住み替えローンを利用すると、旧居の住宅ローン残債があっても住み替えができます。

住み替えローンは旧居の住宅ローン残債を返済する資金と新居の購入資金を1つのローンにまとめられます。住み替えローンの借入額のイメージは以下のとおりです。

借入額=(住宅ローン残債-旧居の売却額)+新居の購入資金

住宅ローンも住み替えローンも、ローンを利用して購入した家を自宅にして住む必要があります。日常的に住む家を2つ以上持つことは不可能であるため、住み替えローンの利用には旧居の売却が必要になります。

また、旧居の売却額が住宅ローン残債を超えていたり、自己資金と合わせて旧居の住宅ローンを完済する場合は、新しく住宅ローンを契約できるため、住み替えローンを契約する必要はありません。

住み替えローンのメリット

住み替えローンのメリットは以下の3点です。

・旧居の住宅ローン残債があっても住み替えできる
・ダブルローンを組まなくていい
・資産を残せる

通常、住宅ローン残債のある家を売却するためには、住宅ローンの完済が必要です。住宅ローンの担保として家には抵当権が設定されており、抵当権を外すためには住宅ローンの完済が必要です。

そのため、旧居の住宅ローンを完済するための資金も同時に借りる必要があります。住宅ローンを完済する資金と新居の購入資金を別々のローンで借りる「ダブルローン」の選択肢もありますが、審査が厳しくなったり、返済額が増えたりするなどのデメリットがあります。

住み替えローンを利用すると、1つのローンで完結する点がメリットです。また、自己資金で住宅ローンを完済できる人も、住み替えローンを利用することで資産を残せます。

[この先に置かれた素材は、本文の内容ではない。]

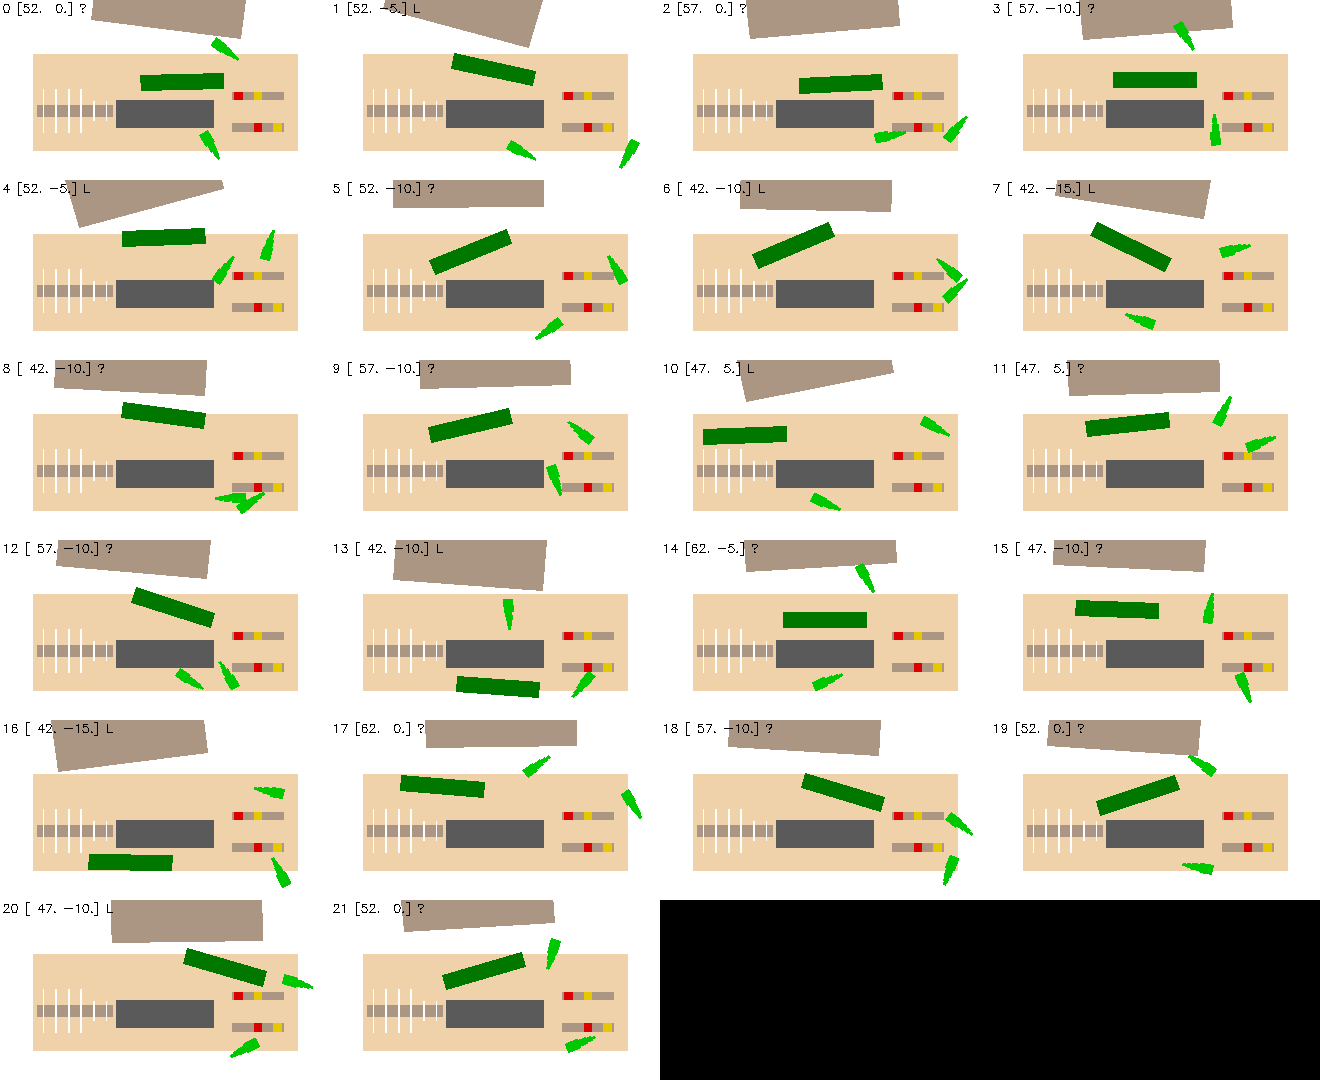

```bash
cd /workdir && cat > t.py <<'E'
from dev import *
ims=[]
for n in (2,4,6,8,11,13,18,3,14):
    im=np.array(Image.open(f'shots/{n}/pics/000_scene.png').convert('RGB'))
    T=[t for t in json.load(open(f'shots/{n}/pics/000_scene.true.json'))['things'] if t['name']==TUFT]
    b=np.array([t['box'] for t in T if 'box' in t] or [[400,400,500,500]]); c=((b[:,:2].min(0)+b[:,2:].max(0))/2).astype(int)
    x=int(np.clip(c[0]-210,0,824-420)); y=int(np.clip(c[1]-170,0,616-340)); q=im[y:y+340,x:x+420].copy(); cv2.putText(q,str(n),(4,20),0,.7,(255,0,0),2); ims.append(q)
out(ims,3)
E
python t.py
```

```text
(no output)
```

老後資金や子どもの教育資金など、他の用途の資産を使わないと住宅ローンを完済できない人からすると、住み替えローンを利用すると資産を残せる点はメリットです。

住み替えローンの注意点

住み替えローンの注意点は以下の3点です。

・借入額が大きくなる
・金利が高い傾向にある
・旧居の売却と新居の購入の決済を同日にする必要がある

旧居の住宅ローン残債と新居の購入資金を借りるため、借入金額が大きくなります。

借入金額が大きくなると、毎月の返済額の負担も大きくなり、金融機関からするとリスクがあるため住宅ローンと比較すると審査も厳しくなります。

また、住宅ローンと比較して住み替えローンは金利が高い傾向にある点にも注意が必要です。金利が高いため、返済の負担も大きくなり、審査が厳しくなる要因にもなっています。

さらに、新居の決済にも住み替えローンの資金が必要であるため、旧居の売却と新居の購入の決済が同日でなければなりません。そのため、売却と購入のスケジュール調整が難しいです。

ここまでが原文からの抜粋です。